The battle grows old upon the plains of Ypres—the Battle of “Hanging On,” which is the new wonder of the world. The flood of attack has well-nigh spent itself against this terrible barrier that is so frail yet so elastic, so thin yet so impenetrable. Wave after wave, waves of living men, has been broken asunder until hope is grown a-weary and confidence has become cold.
Yet there must be enacted a final scene, since the eyes of the War Lord are upon his soldiers. What the Guard of England has accomplished the Prussian Guard can accomplish also and in fuller measure. The day of victory, long deferred, shall yet be hasted and the fruits of victory garnered.
And so Wednesday the 11th November disclosed a strange sight about the dawning, when the light stole dimly along the bitter stretches of the road to Menin. Here surely was burlesque within the very arena of death—a spectacle of disordered minds, the apotheosis of overweening vanity. In the dim dawning of this November day the Prussian Guard upon the road from Menin are showing the goose-step to their astonished foes.
What a scene that for history to dwell upon. The long, long fields, peopled with the dead of three nations. The pollard willows weeping by a dozen misty streams.
The dank smell of the trenches, and the terrible sucking sound of the mud upon boots and legs. The voice of the wind, dismal, among the trees—far away and just visible in this pale glimmer of light the towers of the ancient city rising up like a benediction.
And along the roadway this prancing column with stiffened knees and pointed toes dancing heavily to death. Brave men indeed, and iron discipline—but can the mind of free man contemplate them without amazement that is near akin to ridicule? If a man must go to death let him go easily. Our soldiers gazed in astonishment, scarce understanding what they saw, and then on a sudden the hail of shells was unloosed upon the Prussian Guard, and the work of butchery was begun.

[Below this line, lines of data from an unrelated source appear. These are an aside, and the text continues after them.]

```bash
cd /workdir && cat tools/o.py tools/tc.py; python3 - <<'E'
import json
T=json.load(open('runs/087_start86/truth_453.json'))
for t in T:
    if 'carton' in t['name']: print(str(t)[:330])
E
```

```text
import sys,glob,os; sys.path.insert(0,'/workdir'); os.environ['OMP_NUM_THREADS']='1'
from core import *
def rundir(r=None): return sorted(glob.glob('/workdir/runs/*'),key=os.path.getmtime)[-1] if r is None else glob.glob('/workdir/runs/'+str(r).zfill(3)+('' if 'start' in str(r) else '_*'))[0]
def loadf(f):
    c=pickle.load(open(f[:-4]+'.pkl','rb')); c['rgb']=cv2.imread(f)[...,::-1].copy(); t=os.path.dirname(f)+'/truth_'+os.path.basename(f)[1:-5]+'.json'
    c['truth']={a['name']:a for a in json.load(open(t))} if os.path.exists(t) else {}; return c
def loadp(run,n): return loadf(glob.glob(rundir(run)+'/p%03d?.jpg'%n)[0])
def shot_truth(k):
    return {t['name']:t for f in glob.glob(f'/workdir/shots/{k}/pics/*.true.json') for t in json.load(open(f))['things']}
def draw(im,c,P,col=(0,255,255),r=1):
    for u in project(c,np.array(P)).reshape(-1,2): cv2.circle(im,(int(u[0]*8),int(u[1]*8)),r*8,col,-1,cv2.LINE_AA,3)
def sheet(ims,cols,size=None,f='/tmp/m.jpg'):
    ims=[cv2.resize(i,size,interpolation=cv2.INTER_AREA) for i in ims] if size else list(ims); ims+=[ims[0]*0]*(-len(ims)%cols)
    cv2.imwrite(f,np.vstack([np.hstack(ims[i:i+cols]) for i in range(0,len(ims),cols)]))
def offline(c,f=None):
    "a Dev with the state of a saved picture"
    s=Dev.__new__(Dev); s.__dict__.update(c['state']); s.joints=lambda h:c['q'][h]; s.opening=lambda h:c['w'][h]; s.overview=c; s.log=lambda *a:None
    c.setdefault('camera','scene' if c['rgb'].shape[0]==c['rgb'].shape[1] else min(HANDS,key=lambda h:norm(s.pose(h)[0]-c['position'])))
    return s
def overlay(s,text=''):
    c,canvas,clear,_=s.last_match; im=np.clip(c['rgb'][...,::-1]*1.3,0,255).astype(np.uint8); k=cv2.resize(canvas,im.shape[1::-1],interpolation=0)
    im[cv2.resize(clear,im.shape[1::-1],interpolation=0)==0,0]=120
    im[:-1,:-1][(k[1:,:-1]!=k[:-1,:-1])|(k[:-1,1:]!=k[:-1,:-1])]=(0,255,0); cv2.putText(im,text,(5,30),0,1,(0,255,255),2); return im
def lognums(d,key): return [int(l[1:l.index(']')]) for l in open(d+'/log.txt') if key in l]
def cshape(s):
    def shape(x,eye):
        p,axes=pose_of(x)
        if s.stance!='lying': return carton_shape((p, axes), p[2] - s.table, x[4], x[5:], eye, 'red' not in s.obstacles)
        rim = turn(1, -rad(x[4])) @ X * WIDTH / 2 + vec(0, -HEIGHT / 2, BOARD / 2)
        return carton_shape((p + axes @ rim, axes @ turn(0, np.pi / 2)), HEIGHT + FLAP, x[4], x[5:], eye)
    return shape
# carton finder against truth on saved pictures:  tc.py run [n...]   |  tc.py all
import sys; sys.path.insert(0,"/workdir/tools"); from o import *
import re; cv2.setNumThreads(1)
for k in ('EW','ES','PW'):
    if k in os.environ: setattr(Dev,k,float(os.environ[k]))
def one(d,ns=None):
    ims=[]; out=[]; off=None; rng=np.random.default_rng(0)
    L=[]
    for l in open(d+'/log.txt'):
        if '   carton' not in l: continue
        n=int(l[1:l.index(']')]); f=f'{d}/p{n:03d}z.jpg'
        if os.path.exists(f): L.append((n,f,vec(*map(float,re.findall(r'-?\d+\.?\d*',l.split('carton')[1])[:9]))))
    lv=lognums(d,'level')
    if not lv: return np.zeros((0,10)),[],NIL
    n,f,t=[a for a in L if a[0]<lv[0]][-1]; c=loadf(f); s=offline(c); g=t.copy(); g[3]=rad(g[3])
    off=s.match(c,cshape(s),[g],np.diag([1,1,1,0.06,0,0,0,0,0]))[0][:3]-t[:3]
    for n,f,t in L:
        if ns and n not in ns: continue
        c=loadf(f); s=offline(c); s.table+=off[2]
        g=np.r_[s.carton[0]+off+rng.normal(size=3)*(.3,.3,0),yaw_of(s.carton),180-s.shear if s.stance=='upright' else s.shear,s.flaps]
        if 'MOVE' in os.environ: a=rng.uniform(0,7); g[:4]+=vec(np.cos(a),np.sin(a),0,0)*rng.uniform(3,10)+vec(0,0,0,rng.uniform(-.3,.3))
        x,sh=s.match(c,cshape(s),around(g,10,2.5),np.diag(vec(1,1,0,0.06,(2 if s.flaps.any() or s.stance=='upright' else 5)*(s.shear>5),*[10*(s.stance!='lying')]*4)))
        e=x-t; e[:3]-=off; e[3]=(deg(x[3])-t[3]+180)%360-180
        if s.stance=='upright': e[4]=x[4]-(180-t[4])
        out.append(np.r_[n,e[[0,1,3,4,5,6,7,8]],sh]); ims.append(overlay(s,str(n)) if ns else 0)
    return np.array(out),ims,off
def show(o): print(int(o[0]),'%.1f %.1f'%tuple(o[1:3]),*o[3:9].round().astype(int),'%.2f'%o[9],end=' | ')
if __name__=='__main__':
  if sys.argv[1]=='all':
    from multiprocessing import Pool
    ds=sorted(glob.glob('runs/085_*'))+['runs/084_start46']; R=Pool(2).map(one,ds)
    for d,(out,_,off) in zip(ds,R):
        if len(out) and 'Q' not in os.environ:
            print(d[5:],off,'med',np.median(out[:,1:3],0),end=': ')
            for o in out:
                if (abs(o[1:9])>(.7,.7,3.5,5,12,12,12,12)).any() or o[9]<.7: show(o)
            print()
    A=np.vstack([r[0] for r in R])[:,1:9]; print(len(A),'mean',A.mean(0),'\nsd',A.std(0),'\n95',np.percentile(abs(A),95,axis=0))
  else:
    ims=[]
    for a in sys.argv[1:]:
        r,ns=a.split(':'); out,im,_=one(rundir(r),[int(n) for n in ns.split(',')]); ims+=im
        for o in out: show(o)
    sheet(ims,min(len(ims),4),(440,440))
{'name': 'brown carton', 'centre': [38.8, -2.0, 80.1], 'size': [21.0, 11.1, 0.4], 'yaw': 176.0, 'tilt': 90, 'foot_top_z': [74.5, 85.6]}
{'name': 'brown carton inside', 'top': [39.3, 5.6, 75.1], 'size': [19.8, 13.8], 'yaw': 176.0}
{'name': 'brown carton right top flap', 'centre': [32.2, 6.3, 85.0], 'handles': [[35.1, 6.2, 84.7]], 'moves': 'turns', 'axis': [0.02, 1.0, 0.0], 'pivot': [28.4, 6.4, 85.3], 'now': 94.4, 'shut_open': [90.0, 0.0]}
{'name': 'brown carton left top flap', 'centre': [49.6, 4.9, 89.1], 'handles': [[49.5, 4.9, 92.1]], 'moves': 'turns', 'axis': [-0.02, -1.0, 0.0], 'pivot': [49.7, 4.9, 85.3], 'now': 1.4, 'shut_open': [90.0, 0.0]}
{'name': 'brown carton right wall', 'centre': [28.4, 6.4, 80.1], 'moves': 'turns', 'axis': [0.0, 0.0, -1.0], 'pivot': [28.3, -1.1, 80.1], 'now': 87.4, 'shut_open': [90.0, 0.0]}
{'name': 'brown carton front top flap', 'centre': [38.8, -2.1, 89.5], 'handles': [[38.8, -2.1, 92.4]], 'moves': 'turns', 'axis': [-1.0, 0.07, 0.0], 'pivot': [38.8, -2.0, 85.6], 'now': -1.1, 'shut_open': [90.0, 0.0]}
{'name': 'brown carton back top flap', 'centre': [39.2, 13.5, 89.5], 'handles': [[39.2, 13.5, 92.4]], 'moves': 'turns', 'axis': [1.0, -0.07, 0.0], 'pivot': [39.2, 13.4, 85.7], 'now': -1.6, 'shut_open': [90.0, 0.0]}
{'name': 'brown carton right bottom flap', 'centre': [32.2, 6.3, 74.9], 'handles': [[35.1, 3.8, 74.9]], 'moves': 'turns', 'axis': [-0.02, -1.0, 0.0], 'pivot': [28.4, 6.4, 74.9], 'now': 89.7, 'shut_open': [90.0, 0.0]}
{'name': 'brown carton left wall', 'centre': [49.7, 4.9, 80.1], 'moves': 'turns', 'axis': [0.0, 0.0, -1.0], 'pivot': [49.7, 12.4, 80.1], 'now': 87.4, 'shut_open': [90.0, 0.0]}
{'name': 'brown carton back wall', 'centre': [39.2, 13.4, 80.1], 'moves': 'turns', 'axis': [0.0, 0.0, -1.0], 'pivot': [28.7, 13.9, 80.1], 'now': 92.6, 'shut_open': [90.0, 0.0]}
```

They came by the road from Menin—the road that is paved with the bodies of the brave and cemented together by their blood, and though their sublime courage carried them through the lines of our army in some places it was upon the road from Menin that they perished. The guns pounded them, the bullets mowed them down, the bayonets drank of their blood. Broken and withered they were cast back again—the remnant that remained—to the feet of their Imperial Master, whose behest they had so signally, yet so nobly, failed to accomplish. . . .
The Battle of “Hanging On” is ended, and the long winter comes bitterly to the plain before Ypres city, where in other days good husbandmen prepared the soil over against the coming of spring. Another husbandman has these fields now in his keeping, and his harvest is rich under the weeping skies.